MSRB officials would not name the ATS’, saying they voluntarily provided pre- and post-trade data, including request for quote (RFQ) data or bids and offers wanted, live quotes and associated transaction data.

An ATS is an electronic trading system that provides a venue for matching the buy and sell orders of its participants, which can opt to remain anonymous in quotes. Most ATS’ are regulated as broker-dealers under the Securities Exchange Act of 1934 and the SEC’s Regulation ATS, adopted in 1998.

Pre-trade information is defined in the report as that which would indicate the size and price of prospective trading interest in specific muni securities. The access to this type of information is limited to market professionals and some data may only be available to market professionals involved in potential trades.

The report found, among other things, that the median difference in prices between customers buying munis in the market and the best offer quote on the ATS’ at the time of trade was 75 basis points, or $7.50.

The median difference in prices between customers selling munis in the market and the best offer quote on the ATS’ at the time of trade was 73 basis points or $7.30, it found.
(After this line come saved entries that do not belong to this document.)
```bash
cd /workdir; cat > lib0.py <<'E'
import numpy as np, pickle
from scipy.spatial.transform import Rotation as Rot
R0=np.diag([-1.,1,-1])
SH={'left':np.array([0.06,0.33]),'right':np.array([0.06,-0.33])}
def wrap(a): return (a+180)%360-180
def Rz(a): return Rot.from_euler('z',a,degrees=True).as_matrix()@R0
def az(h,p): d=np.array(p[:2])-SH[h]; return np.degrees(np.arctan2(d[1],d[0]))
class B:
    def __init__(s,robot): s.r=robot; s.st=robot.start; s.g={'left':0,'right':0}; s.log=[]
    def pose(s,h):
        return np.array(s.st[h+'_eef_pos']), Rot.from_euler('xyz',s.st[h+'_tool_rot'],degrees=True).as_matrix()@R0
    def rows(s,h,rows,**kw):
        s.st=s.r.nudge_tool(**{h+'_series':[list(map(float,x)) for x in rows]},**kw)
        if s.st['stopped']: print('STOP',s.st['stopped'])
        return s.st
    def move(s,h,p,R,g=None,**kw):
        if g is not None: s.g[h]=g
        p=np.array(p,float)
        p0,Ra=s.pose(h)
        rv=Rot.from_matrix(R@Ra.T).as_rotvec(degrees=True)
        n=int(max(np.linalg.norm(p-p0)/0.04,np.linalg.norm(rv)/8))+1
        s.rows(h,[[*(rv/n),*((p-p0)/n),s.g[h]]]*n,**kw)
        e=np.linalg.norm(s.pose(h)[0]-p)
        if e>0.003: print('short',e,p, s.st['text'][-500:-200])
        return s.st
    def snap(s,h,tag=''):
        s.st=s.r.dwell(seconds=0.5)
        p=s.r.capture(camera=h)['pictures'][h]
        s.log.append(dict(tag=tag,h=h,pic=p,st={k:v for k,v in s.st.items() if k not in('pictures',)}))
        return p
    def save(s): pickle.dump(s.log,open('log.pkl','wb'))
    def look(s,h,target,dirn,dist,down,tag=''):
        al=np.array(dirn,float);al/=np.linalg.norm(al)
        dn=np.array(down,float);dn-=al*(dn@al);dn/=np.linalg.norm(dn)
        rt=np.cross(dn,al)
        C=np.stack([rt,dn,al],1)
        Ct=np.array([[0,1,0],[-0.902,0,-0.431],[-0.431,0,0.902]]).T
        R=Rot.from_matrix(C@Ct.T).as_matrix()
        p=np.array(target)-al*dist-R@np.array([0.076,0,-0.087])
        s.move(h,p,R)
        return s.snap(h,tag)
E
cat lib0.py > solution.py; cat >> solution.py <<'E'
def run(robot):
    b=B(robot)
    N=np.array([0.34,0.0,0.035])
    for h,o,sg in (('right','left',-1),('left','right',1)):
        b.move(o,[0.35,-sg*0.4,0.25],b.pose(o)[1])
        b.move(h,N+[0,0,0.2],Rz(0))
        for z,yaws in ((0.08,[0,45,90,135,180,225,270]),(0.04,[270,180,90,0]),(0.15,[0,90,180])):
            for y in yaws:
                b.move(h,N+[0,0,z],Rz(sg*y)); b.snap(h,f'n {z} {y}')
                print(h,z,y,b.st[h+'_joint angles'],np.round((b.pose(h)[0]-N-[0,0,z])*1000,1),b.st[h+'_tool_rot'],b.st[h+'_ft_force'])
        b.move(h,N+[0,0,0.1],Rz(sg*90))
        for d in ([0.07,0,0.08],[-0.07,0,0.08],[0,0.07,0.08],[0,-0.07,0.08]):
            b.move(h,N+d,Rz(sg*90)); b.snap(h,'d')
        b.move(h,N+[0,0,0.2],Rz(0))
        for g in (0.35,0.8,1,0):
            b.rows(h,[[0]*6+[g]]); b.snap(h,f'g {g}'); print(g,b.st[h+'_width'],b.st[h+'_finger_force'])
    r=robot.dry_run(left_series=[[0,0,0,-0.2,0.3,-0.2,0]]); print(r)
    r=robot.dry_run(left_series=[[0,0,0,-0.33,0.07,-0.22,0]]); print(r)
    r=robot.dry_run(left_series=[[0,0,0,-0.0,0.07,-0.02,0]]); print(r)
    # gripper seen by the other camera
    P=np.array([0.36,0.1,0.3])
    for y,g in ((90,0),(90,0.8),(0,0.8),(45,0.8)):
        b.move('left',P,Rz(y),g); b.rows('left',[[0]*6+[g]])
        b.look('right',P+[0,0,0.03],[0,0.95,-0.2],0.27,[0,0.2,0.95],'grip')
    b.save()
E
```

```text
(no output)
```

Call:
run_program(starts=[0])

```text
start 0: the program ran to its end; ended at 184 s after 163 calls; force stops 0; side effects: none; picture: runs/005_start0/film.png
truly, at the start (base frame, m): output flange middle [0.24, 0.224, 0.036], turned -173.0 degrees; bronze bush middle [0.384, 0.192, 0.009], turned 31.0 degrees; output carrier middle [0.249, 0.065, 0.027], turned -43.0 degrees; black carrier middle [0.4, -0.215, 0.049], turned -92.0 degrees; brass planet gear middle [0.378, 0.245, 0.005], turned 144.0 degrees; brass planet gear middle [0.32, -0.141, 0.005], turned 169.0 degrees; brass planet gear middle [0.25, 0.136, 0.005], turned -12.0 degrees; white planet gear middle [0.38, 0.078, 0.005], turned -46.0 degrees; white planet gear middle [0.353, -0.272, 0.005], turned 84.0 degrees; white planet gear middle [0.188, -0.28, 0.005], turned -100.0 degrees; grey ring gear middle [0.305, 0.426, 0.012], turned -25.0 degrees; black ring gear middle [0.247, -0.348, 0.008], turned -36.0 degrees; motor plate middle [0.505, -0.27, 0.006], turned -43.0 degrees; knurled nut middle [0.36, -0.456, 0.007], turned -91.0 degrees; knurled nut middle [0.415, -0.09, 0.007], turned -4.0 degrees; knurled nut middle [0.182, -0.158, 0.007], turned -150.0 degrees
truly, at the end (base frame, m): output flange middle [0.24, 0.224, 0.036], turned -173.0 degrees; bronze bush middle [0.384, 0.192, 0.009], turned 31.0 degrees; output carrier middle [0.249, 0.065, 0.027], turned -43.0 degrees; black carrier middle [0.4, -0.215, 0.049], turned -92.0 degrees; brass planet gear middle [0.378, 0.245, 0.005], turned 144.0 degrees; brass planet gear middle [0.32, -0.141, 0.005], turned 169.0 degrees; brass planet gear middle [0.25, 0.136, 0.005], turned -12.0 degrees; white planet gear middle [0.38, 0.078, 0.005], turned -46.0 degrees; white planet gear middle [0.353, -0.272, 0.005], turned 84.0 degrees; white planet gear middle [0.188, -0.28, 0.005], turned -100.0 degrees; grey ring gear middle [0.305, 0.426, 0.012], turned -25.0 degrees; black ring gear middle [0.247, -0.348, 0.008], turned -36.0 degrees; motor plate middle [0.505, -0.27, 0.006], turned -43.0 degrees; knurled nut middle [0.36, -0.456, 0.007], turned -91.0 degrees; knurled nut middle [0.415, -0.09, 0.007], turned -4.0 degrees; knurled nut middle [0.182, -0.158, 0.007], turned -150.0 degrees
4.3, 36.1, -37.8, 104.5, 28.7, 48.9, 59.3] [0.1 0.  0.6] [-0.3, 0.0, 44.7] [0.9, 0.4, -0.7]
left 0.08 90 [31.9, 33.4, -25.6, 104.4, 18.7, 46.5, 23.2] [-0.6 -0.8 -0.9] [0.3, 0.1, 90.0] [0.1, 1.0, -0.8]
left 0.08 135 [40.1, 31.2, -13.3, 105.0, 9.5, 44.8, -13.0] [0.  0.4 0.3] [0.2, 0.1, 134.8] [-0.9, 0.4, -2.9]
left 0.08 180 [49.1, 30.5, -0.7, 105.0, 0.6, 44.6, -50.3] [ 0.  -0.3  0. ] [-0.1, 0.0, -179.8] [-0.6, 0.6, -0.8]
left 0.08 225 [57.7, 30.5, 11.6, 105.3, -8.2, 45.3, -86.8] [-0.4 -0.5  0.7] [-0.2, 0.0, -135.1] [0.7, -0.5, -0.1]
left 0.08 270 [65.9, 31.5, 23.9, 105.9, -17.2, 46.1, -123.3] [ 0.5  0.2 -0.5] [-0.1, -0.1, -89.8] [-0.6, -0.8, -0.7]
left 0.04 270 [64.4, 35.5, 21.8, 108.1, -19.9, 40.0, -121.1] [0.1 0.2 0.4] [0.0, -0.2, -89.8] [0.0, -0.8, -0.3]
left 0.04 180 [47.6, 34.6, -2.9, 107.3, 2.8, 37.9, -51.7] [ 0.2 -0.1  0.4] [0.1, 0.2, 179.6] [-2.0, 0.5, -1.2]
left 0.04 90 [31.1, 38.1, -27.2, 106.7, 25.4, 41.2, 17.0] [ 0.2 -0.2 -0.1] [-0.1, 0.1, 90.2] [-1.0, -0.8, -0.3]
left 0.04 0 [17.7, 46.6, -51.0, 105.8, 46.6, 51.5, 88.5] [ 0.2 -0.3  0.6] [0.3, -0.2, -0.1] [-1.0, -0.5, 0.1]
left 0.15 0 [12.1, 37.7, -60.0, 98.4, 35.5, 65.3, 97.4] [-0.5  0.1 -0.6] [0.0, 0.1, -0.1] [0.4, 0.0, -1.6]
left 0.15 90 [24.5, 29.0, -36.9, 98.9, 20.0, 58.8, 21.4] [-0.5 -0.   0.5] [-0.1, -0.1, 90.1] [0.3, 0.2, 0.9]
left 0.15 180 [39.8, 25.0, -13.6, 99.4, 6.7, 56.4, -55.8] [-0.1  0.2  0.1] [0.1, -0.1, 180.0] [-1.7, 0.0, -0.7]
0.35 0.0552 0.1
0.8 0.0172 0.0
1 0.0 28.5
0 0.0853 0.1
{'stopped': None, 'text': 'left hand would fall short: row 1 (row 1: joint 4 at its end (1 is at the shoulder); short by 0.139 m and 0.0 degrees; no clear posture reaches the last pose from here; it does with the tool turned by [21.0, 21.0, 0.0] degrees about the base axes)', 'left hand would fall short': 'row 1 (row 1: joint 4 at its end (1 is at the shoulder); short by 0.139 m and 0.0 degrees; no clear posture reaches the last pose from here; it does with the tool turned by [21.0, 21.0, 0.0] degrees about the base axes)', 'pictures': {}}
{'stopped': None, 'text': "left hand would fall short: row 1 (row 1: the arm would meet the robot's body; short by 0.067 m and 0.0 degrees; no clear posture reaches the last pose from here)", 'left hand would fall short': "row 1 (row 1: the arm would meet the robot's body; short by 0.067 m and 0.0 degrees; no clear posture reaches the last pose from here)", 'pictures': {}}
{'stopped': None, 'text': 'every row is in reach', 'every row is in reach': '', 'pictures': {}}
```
On average interdealer trades occurred at the best offer price, according to the report.

Wu, who authored the report along with MSRB Chief Market Structure Officer John Bagley and Director of Research Marcelo Vieira, plans to present its findings at the Securities and Exchange Commission’s Fixed Income Market Structure Advisory Committee meeting Monday.

But he said more study is needed to make any definitive conclusions because of changes that have occurred since the 2015 data was examined. Today, there are more users of ATS’ including algorithmic traders and Institutional investors, as opposed to mostly broker-dealers in the past, he said.

The board is discussing the report and the need for further study of ATS data as its meeting here this week, an MSRB spokesperson said.

The report found that almost 70% of the all the trades in the muni market reported to the MSRB had a live offer quote, that is a quote available to ATS participants, on at least one or both ATS at the time of a trade execution.

Most live quotes were offer quotes to sell, as opposed to bid quotes to buy.

Over 90% of muni bonds with quotes had only one or two offer quotes on each ATS at any given time, according to the report.

Requests for quotes received a median of three responses, it said.

Seventy-five percent of RFQ’s did not result in a trade, the report found.

The report follows a concept release that MSRB published in July 2013 seeking comments on the potential benefits and burdens of providing pre-trade pricing information on a voluntary basis to be disseminated to the public through the MSRB’s EMMA website. Some commenters said this information is critically needed while others said it should not be provided because of questions of validity and that it could be confusing.

The concept release was published after the MSRB published a Long-Range Plan for Market Transparency Products in January 2012 that envisioned a new real-time central transparency platform that would over time evolve to become a venue to provide universal public access to pre-trade, concurrent/real-time and post-trade pricing information across the muni market.

The Government Accountability Office also issued a report in 2012 that found the lack of access to pre-trade pricing information in the form of bids and offers was a key barrier to individual investors independently assessing the quality of bids and offers they received from their dealers.